Youth and social benefit
Free or heavily subsidised tickets could be offered to local community groups and organisations, especially in disadvantaged areas. This could be a way to engage with local young adults who traditionally would have formed the backbone of a club’s supporters but at present could not afford a season ticket. It could be a way for clubs to strengthen their ties with their local area and build on demographic gap in their support base. Tickets could be given to youth clubs, sports teams, community groups, these tickets could then be raffle prizes, or could be offered as reward to young people in recognition of some positive achievement recently in their life, be it sporting, academic, community based or otherwise, thus strengthening the mental association with the local football team and positive community and personal development.

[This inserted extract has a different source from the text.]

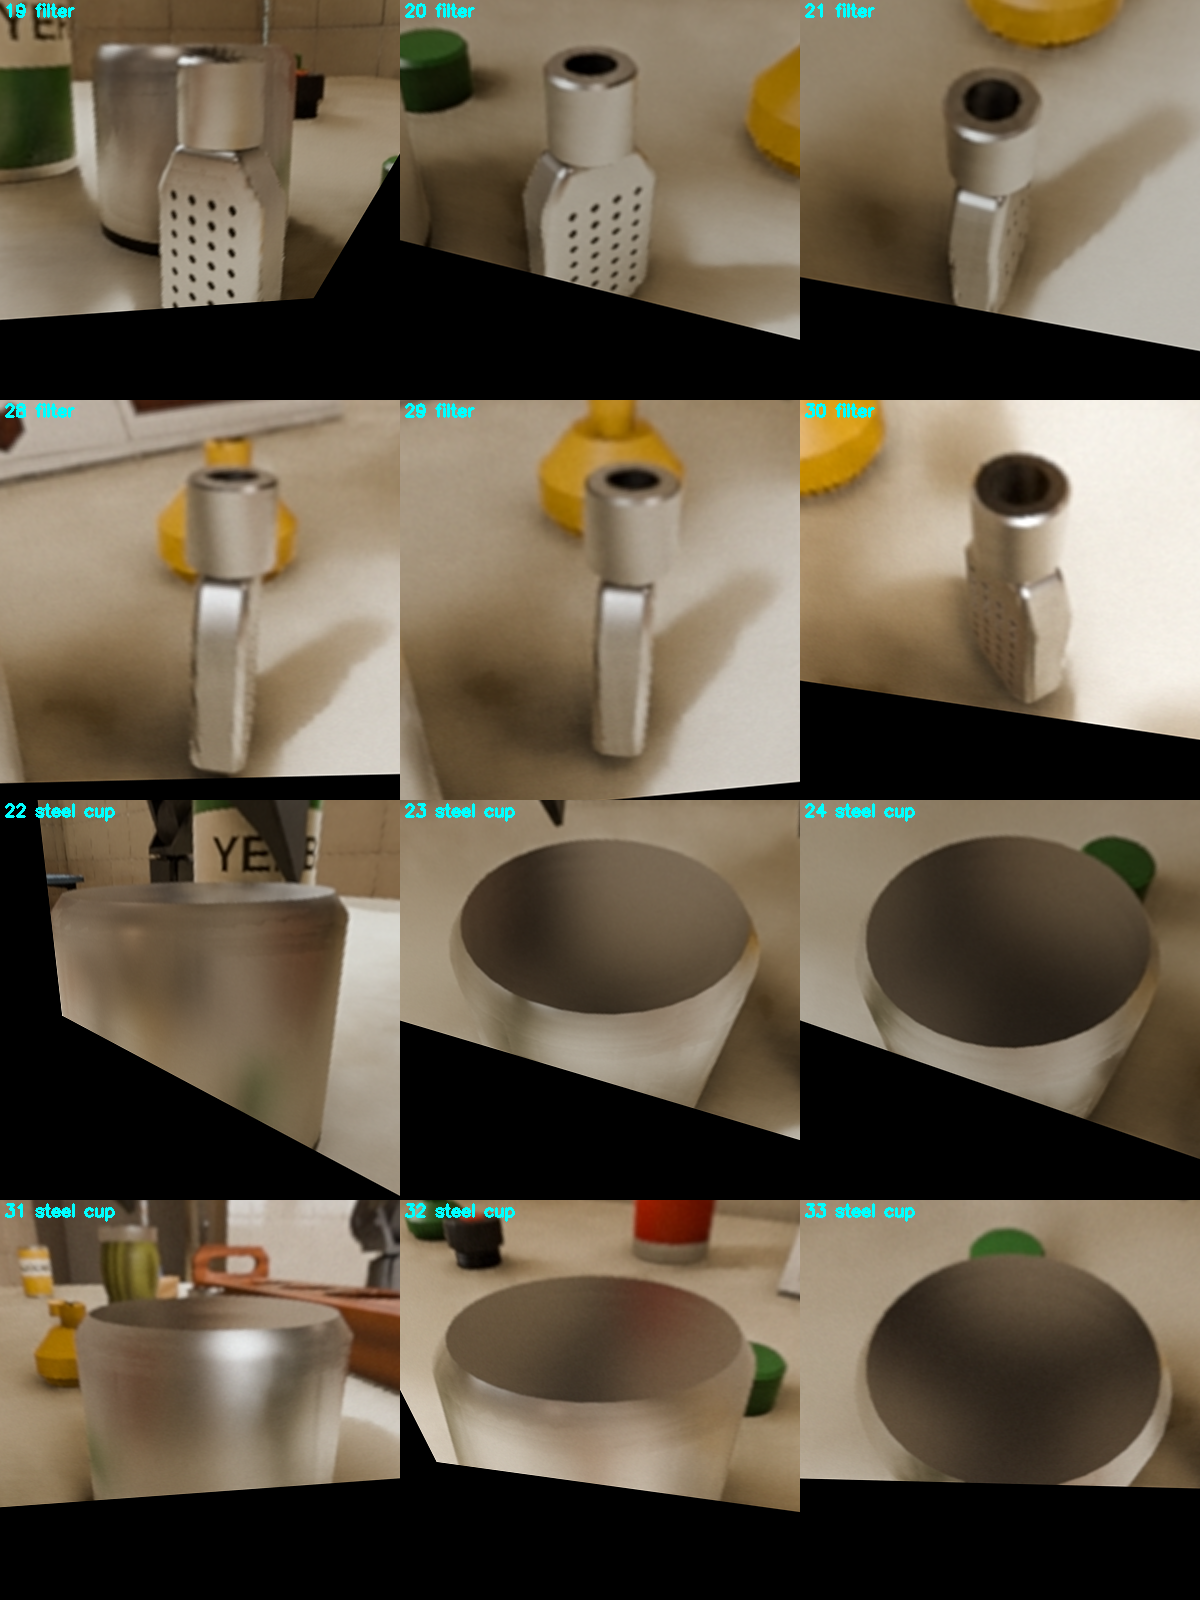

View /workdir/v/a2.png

Any club worth their salt will have carried out some type of research on their regular supporters, they will therefore be aware of the average fan profile and where they are falling short. Are their fewer women attending than on average? Fewer people from ethnic minority communities? In a way to help create more diverse spaces within stadia why not use the discounted ticket scheme to broaden the club’s fanbase and build connections with under-represented groups in the community. Social spaces can offer few occasions for people to engage with their neighbours, regardless of their background, we tend to stick with our small tried and trusted social groups. Perhaps a more diverse football stadium will help create greater social dialogue between supporters from different backgrounds. Similarly perhaps having more women or people of colour at football matches will act as break on the behaviour of the small number of idiots who persist in using racist or sexist abuse. From a global marketing point of view international broadcasters can only benefit if Britain’s diversity is beamed into homes around the world, viewers identifying more when the see that football support is not just homogenous white male but recognise people like themselves in the crowd.

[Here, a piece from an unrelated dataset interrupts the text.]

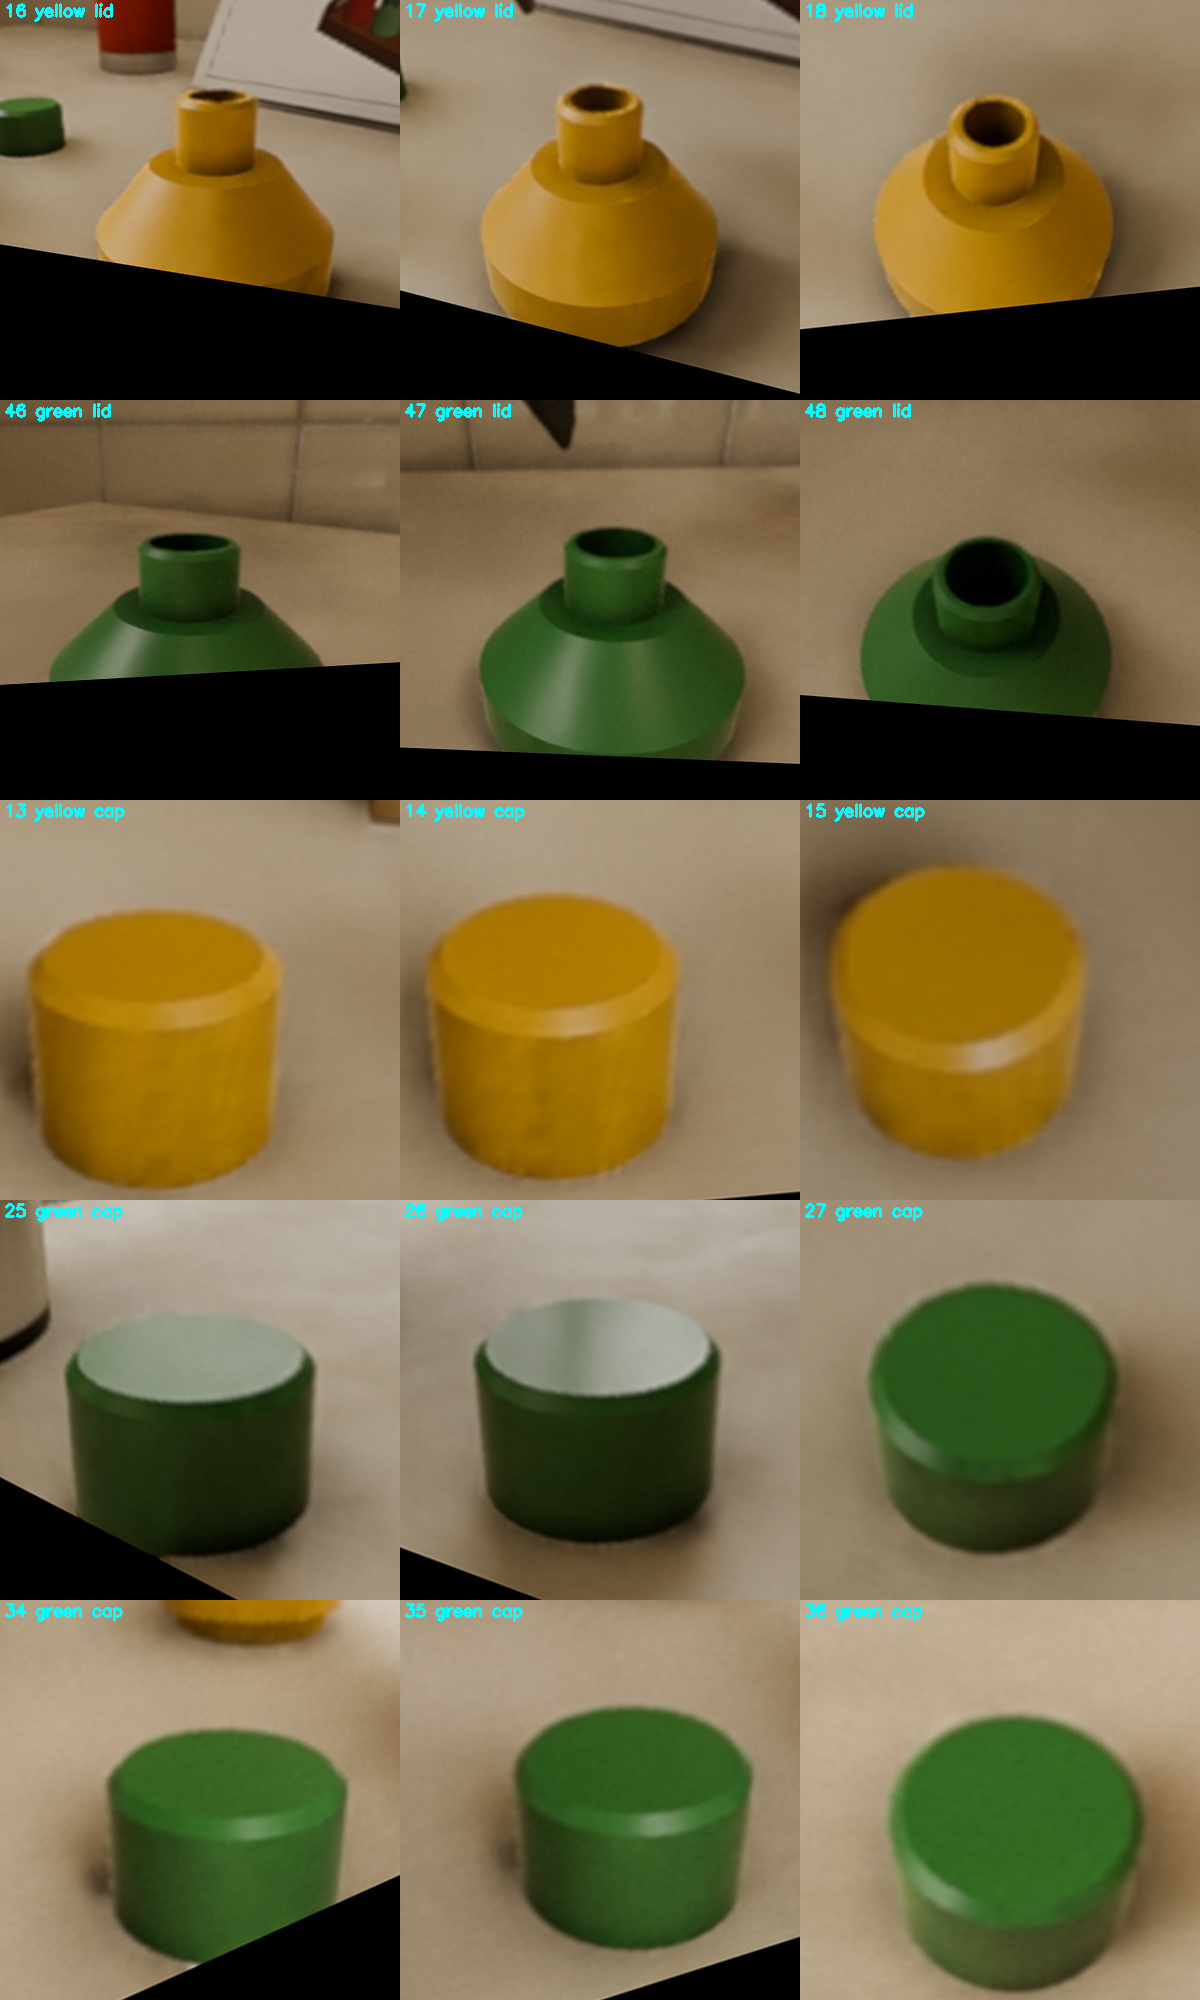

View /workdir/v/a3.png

These are simple recommendations and they could work. In some cases variations of these programmes already exist within the Premier League, for example each club has been given a €200,000 fund to subsidize away fan travel. However more needs to be done, it is not enough to have some responsible clubs while others make nothing more than token gestures. The short-termism that is prevalent in some clubs, coupled with the idea that there is no breaking point for football supporters and that they will continue to pay rising prices for tickets means that they are unlikely to be enacted without some form of coercion.
The owners of Hull City and Cardiff City have been happy to ignore the wishes of their loyal supporters and chase unquantified “international markets” as the cash cows for their clubs; the financial rationale for this has never been really made clear. So coercion from the money men would be required, failure to comply with this part of a broadcast service level agreement could mean that a club would lose a percentage of their international TV rights money.
This does not mean that clubs would need to start discounting ten or fifteen thousand tickets for next to nothing, it merely incentivises clubs to do those things that they should be doing anyway, such as fostering greater links with the communities in which they are based, making their supporters feel valued, and making it possible for those at an economic disadvantage to still attend live football.